In Study 1, an 8-week randomized, double-blind, placebo-controlled, dose-response, acute treatment study of children and adolescents aged 8 to 18 (N=297), patients received either a fixed dose of atomoxetine (0.5, 1.2, or 1.8 mg/kg/day) or placebo. Atomoxetine was administered as a divided dose in the early morning and late afternoon/early evening. At the 2 higher doses, improvements in ADHD symptoms were statistically significantly superior in atomoxetine-treated patients compared with placebo-treated patients as measured on the ADHDRS scale. The 1.8 mg/kg/day atomoxetine dose did not provide any additional benefit over that observed with the 1.2 mg/kg/day dose. The 0.5 mg/kg/day atomoxetine dose was not superior to placebo.
In Study 2, a 6-week randomized, double-blind, placebo-controlled, acute treatment study of children and adolescents aged 6 to 16 (N=171), patients received either atomoxetine or placebo. Atomoxetine was administered as a single dose in the early morning and titrated on a weight-adjusted basis according to clinical response, up to a maximum dose of 1.5 mg/kg/day. The mean final dose of atomoxetine was approximately 1.3 mg/kg/day. ADHD symptoms were statistically significantly improved on atomoxetine compared with placebo, as measured on the ADHDRS scale. This study shows that atomoxetine is effective when administered once daily in the morning.
In 2 identical, 9-week, acute, randomized, double-blind, placebo-controlled studies of children aged 7 to 13 (Study 3, N=147; Study 4, N=144), atomoxetine and methylphenidate were compared with placebo. Atomoxetine was administered as a divided dose in the early morning and late afternoon (after school) and titrated on a weight-adjusted basis according to clinical response. The maximum recommended atomoxetine dose was 2 mg/kg/day. The mean final dose of atomoxetine for both studies was approximately 1.6 mg/kg/day. In both studies, ADHD symptoms statistically significantly improved more on atomoxetine than on placebo, as measured on the ADHDRS scale.

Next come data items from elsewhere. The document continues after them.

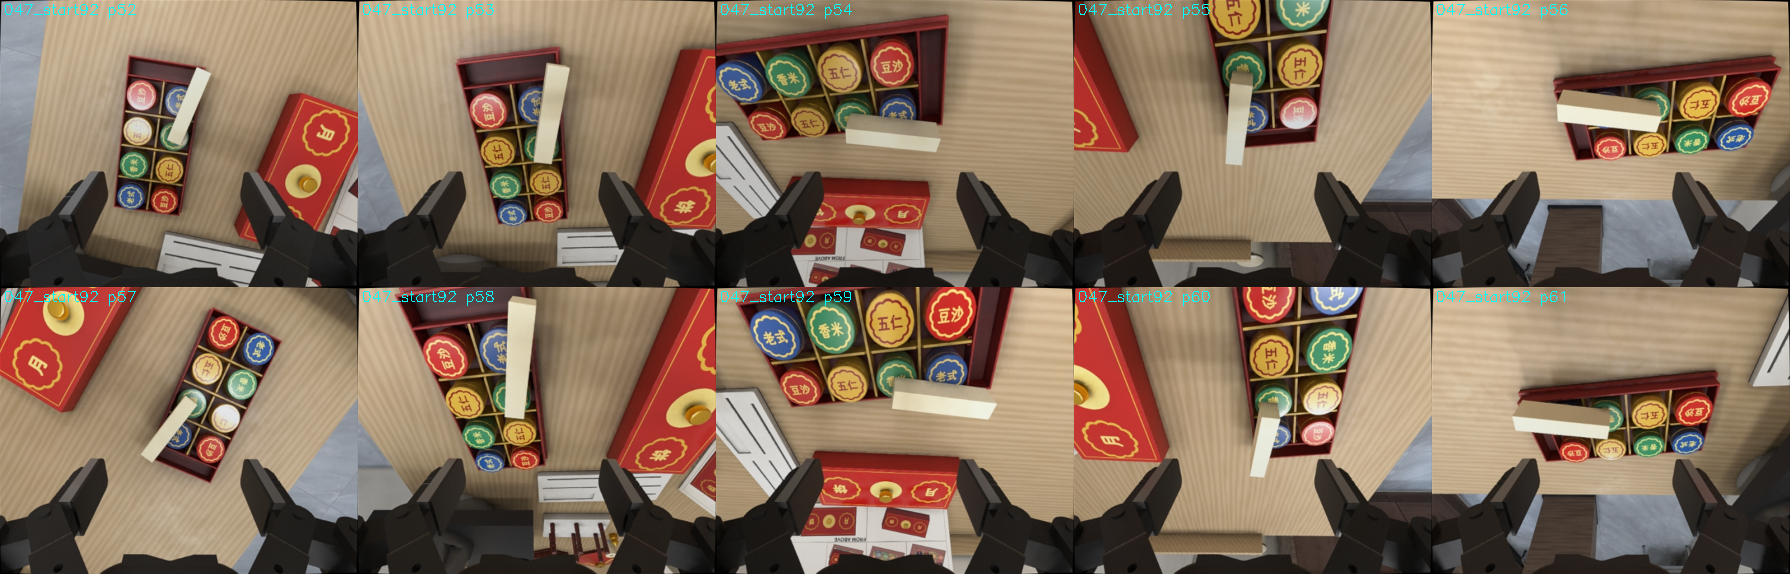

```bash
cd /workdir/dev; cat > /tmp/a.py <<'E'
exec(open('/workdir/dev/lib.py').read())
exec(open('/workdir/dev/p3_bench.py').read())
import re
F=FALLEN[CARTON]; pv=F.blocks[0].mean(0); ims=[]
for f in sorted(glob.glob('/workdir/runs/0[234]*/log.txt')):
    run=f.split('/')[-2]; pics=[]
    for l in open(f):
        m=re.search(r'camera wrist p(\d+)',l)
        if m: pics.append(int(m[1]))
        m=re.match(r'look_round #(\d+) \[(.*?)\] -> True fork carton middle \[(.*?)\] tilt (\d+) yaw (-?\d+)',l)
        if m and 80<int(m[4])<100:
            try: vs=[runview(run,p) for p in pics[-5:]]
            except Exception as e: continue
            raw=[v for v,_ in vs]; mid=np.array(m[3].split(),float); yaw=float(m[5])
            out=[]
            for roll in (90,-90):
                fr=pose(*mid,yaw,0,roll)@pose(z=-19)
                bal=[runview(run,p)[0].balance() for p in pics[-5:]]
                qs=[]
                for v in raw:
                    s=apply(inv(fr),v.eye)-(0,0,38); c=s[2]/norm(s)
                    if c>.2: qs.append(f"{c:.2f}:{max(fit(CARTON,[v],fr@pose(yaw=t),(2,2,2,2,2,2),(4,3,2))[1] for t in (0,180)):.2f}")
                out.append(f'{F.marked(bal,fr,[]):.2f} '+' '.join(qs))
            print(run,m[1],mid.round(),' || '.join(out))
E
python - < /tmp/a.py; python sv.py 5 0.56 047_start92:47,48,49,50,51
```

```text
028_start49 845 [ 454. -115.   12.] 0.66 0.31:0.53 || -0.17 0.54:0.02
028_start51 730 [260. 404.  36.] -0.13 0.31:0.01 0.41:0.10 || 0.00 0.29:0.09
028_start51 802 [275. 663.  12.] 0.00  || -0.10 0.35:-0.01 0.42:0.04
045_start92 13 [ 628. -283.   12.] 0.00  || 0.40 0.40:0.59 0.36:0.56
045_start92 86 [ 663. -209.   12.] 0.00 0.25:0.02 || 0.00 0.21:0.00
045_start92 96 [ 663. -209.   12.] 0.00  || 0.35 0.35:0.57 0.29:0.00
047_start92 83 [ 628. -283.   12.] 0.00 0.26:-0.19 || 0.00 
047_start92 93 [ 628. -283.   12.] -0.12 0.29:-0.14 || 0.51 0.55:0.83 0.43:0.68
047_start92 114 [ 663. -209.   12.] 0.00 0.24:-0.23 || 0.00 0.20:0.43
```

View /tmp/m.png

Examination of population subsets based on gender and age (<12 and 12 to 17) did not reveal any differential responsiveness on the basis of these subgroupings. There was not sufficient exposure of ethnic groups other than Caucasian to allow exploration of differences in these subgroups.
Maintenance Study – The effectiveness of atomoxetine in the maintenance treatment of ADHD was established in an outpatient study of children and adolescents (ages 6 to 15 years). Patients meeting DSM-IV criteria for ADHD who showed continuous response for about 4 weeks during an initial 10 week open-label treatment phase with atomoxetine (1.2 to 1.8 mg/kg/day) were randomized to continuation of their current dose of atomoxetine (N=292) or to placebo (N=124) under double-blind treatment for observation of relapse. Response during the open-label phase was defined as CGI-ADHD-S score ≤2 and a reduction of at least 25% from baseline in ADHDRS-IV-Parent:Inv total score. Patients who were assigned to atomoxetine and showed continuous response for approximately 8 months during the first double-blind treatment phase were again randomized to continuation of their current dose of atomoxetine (N=81) or to placebo (N=82) under double-blind treatment for observation of relapse. Relapse during the double-blind phase was defined as CGI-ADHD-S score increases of at least 2 from the end of open-label phase and ADHDRS-IV-Parent:Inv total score returns to ≥90% of study entry score for 2 consecutive visits. In both double-blind phases, patients receiving continued atomoxetine treatment experienced significantly longer times to relapse than those receiving placebo.